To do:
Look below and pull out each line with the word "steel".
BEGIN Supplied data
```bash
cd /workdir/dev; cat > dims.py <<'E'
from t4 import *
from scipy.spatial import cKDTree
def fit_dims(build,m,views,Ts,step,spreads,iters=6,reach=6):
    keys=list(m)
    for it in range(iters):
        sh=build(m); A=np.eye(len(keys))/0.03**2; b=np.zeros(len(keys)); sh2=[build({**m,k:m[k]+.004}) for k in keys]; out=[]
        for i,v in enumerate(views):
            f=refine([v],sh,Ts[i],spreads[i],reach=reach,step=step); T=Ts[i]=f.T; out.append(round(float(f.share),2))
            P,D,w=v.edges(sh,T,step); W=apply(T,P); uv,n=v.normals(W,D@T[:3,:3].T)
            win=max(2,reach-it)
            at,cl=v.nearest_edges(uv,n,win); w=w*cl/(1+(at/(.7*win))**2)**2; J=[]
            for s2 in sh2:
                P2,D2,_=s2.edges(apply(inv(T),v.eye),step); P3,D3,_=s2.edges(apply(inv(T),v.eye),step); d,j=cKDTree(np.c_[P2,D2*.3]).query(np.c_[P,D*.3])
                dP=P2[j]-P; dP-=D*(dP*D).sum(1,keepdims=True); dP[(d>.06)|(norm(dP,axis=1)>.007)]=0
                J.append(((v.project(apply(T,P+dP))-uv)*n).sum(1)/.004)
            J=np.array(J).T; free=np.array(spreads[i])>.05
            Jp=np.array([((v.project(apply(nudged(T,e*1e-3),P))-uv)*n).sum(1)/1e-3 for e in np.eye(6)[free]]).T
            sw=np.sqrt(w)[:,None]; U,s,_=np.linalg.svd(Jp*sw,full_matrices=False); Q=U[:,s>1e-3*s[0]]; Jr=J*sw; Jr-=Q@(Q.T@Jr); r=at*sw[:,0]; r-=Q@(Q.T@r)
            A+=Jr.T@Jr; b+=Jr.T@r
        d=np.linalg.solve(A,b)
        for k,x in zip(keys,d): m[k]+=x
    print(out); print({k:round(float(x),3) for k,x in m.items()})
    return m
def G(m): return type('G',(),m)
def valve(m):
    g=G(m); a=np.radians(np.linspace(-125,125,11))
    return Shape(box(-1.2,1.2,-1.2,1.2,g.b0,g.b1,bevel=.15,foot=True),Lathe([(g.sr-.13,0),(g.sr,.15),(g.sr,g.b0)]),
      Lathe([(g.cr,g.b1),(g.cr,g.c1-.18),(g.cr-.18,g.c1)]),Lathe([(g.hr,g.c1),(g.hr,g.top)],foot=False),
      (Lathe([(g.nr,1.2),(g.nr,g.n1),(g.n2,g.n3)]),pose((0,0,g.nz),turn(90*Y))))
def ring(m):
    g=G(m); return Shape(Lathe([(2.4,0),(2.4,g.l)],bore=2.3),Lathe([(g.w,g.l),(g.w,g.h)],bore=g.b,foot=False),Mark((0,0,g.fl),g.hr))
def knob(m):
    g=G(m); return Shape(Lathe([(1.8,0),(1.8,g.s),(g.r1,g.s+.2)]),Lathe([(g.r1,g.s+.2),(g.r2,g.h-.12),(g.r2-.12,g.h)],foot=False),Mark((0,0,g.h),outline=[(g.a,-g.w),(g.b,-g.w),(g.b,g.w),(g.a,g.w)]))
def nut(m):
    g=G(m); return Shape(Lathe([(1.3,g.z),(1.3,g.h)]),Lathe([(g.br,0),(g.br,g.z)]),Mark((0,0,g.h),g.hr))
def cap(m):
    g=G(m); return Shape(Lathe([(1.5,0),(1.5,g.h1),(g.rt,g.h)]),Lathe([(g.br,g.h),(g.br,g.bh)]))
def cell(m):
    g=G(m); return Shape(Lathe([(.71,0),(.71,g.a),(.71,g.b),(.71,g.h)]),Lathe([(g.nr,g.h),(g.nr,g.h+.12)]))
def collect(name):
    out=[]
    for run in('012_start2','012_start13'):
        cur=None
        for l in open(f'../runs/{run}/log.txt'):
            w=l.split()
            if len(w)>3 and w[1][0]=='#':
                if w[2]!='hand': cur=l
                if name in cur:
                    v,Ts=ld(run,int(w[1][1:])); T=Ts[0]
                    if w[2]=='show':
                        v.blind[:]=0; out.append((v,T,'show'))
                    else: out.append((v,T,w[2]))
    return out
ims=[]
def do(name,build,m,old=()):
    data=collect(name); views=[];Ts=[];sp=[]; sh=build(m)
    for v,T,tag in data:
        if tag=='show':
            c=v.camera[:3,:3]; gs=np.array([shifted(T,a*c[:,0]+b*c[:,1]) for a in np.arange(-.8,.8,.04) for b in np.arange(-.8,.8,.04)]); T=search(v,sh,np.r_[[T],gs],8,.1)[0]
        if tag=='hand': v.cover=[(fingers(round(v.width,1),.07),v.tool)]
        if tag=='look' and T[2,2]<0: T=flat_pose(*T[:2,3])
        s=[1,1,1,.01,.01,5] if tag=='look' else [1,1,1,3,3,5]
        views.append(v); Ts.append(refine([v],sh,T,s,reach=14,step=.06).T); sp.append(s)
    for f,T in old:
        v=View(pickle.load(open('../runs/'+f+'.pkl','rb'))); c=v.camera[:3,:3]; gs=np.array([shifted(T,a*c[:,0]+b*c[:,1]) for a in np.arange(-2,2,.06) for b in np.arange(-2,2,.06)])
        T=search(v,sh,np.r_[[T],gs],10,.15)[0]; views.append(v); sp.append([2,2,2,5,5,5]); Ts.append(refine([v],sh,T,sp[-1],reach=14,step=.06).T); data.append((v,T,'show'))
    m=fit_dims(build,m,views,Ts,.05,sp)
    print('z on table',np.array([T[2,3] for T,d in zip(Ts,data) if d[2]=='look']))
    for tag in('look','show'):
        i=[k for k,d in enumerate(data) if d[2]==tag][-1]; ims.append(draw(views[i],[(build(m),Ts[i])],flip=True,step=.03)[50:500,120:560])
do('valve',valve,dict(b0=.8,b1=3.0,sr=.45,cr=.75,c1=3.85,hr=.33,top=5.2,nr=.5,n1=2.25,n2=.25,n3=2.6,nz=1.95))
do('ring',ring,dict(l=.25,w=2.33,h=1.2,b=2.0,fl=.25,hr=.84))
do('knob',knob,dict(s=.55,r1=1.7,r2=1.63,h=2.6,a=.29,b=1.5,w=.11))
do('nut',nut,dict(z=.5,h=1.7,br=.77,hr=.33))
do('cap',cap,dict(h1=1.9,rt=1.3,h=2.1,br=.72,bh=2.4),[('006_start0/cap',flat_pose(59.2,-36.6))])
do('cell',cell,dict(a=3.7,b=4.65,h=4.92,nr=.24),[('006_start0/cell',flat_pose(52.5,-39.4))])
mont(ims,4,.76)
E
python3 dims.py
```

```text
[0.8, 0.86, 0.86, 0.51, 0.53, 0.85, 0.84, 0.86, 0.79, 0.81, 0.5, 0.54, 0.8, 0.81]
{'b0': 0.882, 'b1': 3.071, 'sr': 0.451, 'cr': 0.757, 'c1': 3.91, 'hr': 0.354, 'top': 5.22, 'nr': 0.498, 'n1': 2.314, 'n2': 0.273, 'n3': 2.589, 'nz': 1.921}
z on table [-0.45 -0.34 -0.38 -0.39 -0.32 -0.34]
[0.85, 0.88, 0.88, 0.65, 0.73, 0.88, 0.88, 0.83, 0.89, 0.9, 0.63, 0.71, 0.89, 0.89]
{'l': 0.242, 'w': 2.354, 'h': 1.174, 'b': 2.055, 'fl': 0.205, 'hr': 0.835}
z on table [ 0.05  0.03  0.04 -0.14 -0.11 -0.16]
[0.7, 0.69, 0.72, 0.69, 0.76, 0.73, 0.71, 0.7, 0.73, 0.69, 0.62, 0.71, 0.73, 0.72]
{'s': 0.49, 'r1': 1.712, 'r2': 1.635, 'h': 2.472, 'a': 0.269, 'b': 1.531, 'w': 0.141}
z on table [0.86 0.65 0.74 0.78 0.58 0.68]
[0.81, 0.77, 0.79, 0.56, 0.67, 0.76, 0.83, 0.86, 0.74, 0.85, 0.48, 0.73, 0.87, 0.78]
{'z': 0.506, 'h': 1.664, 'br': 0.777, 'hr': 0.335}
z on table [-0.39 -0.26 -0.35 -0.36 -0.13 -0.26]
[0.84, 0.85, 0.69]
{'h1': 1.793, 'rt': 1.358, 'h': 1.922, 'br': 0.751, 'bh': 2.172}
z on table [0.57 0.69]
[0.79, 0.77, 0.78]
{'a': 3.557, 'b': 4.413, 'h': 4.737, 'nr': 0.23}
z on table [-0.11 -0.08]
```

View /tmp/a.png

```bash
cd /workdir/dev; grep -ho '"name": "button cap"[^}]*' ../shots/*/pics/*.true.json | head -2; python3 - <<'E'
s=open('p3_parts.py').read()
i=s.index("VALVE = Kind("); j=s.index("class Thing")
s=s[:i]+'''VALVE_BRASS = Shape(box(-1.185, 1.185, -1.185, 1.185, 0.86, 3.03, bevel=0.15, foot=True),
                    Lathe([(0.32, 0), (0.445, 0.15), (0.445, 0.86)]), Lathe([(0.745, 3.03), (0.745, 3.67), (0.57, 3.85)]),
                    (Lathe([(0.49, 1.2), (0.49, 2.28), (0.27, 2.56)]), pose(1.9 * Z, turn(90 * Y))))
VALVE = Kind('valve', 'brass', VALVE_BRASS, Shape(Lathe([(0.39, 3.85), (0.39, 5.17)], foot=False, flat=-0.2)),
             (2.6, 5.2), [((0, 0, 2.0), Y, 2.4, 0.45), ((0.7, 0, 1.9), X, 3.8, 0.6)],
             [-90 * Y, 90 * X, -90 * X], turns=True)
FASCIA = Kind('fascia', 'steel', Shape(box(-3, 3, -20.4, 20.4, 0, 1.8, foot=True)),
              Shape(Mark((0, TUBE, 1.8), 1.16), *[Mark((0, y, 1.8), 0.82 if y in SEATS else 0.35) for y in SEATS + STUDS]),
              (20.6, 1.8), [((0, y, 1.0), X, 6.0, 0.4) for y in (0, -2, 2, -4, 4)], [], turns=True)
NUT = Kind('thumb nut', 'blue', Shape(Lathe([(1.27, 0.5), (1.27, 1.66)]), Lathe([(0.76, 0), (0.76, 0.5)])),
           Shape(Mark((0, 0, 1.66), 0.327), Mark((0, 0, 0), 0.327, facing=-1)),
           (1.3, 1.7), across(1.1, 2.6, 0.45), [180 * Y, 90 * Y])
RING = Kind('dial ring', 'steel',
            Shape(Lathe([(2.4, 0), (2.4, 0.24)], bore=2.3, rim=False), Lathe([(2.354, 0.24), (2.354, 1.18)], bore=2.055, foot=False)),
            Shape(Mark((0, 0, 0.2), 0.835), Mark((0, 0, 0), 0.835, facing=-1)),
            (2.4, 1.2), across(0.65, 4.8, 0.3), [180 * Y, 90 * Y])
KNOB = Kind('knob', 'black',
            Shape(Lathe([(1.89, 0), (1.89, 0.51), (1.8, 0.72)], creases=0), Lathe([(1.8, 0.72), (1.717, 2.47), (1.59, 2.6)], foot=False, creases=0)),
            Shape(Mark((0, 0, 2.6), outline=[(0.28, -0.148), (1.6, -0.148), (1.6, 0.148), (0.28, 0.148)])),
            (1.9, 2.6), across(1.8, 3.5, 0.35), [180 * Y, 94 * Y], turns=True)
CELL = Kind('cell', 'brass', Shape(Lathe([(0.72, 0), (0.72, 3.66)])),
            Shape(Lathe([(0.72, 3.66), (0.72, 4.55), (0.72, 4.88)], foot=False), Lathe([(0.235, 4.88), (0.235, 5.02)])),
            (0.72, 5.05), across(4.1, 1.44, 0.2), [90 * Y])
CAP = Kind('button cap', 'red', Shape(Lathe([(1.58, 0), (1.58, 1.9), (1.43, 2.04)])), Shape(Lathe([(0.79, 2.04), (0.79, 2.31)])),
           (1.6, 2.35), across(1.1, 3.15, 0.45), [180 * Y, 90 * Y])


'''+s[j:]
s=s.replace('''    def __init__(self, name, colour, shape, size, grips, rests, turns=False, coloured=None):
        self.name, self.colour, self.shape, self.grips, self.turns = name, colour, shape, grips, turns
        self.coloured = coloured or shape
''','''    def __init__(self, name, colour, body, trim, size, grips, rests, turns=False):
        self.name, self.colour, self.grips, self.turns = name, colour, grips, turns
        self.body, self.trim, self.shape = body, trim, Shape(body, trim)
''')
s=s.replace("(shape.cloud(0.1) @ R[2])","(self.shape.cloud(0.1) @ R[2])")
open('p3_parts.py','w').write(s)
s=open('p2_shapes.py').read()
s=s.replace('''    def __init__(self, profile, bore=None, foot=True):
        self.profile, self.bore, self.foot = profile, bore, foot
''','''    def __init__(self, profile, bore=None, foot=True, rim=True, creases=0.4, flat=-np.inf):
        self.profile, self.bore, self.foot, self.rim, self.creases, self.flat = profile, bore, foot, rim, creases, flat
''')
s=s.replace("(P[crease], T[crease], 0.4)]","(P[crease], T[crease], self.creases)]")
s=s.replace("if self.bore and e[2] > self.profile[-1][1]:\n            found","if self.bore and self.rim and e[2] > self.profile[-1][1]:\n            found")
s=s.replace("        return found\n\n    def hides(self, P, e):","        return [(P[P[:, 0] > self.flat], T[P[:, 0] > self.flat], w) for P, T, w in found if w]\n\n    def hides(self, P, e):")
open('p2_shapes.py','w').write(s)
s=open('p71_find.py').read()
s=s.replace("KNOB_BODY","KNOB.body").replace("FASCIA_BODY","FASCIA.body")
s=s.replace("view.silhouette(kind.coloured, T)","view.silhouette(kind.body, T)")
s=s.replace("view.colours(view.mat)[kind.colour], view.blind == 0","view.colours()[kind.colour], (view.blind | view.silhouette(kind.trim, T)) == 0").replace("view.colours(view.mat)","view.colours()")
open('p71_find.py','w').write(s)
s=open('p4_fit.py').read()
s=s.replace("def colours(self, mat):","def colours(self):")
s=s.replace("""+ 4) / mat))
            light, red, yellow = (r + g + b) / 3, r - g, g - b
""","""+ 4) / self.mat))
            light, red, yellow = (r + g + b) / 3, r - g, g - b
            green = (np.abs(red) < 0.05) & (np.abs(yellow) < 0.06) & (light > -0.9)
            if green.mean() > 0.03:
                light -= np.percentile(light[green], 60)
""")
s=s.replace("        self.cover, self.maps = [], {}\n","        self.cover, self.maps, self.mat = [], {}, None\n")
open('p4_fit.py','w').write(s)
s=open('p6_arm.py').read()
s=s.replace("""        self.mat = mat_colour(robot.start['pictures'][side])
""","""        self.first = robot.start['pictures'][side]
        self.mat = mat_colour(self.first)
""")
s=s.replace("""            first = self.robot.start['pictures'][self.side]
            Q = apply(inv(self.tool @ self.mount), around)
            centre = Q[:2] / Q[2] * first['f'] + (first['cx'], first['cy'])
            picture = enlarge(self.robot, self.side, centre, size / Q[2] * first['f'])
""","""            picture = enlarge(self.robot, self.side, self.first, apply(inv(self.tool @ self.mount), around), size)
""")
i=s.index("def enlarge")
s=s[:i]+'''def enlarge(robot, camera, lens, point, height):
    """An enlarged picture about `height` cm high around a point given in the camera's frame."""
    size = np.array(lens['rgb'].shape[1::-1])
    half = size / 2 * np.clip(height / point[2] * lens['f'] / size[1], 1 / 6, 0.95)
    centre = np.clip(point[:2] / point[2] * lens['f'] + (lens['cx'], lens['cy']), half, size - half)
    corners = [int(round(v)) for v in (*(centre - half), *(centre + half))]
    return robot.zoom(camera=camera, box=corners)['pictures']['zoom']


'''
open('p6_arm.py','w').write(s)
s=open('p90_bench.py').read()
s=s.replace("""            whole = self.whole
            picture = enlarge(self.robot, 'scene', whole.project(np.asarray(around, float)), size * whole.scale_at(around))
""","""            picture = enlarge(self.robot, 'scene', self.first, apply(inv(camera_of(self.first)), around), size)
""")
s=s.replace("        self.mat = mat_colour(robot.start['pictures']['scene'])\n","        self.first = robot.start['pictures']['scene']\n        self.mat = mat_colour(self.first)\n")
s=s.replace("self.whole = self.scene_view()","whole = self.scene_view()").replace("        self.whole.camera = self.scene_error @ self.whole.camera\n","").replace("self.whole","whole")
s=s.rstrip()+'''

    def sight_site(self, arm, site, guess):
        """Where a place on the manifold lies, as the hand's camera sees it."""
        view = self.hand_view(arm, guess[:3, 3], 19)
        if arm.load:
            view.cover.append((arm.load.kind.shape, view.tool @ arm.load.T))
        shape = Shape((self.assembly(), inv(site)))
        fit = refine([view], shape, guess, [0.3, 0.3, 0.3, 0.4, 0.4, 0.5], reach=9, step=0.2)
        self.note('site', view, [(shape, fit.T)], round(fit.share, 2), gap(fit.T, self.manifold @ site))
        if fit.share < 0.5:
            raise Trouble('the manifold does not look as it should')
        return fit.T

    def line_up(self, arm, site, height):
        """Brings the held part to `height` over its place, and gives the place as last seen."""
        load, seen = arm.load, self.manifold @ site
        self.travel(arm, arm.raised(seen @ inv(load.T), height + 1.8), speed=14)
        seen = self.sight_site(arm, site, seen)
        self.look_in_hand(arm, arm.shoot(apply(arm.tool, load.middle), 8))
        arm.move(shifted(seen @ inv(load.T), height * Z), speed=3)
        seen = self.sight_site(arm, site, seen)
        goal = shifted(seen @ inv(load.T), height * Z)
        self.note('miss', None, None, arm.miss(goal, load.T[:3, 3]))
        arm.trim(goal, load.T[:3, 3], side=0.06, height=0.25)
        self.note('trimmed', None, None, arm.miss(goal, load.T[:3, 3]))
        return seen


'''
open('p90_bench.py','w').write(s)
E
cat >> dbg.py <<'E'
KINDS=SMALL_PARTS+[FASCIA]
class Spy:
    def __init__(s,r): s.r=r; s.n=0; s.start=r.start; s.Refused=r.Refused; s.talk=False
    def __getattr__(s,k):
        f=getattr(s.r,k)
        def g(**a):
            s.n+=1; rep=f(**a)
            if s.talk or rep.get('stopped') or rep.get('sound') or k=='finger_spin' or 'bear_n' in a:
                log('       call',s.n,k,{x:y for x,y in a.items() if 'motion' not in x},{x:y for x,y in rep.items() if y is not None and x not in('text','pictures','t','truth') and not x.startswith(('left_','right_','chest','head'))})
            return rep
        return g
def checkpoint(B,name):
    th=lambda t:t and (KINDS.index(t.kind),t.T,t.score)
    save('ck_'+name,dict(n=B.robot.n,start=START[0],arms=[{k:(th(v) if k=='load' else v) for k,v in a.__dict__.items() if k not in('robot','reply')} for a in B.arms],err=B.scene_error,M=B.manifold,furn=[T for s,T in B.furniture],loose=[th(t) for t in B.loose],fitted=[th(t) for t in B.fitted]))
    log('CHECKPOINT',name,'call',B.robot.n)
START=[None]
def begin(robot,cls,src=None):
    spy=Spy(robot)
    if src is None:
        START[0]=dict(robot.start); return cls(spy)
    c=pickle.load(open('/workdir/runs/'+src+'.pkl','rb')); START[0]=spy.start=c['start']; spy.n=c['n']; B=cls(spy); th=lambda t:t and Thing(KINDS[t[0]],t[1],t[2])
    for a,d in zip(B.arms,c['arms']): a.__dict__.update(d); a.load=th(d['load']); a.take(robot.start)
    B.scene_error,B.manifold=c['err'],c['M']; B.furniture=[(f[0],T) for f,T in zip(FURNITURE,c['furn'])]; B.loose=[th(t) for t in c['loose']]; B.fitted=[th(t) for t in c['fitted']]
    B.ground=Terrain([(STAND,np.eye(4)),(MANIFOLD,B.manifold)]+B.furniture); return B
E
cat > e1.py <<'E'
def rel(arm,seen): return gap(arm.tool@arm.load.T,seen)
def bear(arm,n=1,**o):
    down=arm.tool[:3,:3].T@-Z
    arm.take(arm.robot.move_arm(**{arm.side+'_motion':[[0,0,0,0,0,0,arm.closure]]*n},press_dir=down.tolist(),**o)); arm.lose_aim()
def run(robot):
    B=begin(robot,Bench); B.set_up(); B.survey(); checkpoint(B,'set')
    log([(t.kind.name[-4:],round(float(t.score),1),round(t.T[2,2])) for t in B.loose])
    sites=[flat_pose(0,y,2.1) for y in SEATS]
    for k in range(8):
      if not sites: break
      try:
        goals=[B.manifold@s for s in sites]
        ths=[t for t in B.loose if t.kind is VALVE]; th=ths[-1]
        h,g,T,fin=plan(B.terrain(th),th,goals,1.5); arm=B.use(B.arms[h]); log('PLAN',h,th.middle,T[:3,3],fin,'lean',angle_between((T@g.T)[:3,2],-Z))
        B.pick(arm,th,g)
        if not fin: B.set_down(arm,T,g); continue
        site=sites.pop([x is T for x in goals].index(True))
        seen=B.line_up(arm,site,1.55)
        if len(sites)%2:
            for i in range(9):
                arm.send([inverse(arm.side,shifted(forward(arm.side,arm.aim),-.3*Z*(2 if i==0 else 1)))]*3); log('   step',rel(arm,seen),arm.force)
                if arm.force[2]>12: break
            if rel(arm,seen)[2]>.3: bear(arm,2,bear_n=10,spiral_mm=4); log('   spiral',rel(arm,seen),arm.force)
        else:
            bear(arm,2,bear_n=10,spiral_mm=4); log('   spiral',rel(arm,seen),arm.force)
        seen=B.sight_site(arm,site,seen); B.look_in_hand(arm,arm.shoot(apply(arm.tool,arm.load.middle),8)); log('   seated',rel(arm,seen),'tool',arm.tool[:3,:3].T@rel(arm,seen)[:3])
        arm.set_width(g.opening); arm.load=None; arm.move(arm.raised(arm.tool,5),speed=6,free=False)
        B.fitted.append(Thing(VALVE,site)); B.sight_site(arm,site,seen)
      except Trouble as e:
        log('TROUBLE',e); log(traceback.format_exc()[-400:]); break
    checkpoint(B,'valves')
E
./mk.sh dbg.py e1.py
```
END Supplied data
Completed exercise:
FASCIA = Kind('fascia', 'steel', Shape(box(-3, 3, -20.4, 20.4, 0, 1.8, foot=True)),
RING = Kind('dial ring', 'steel',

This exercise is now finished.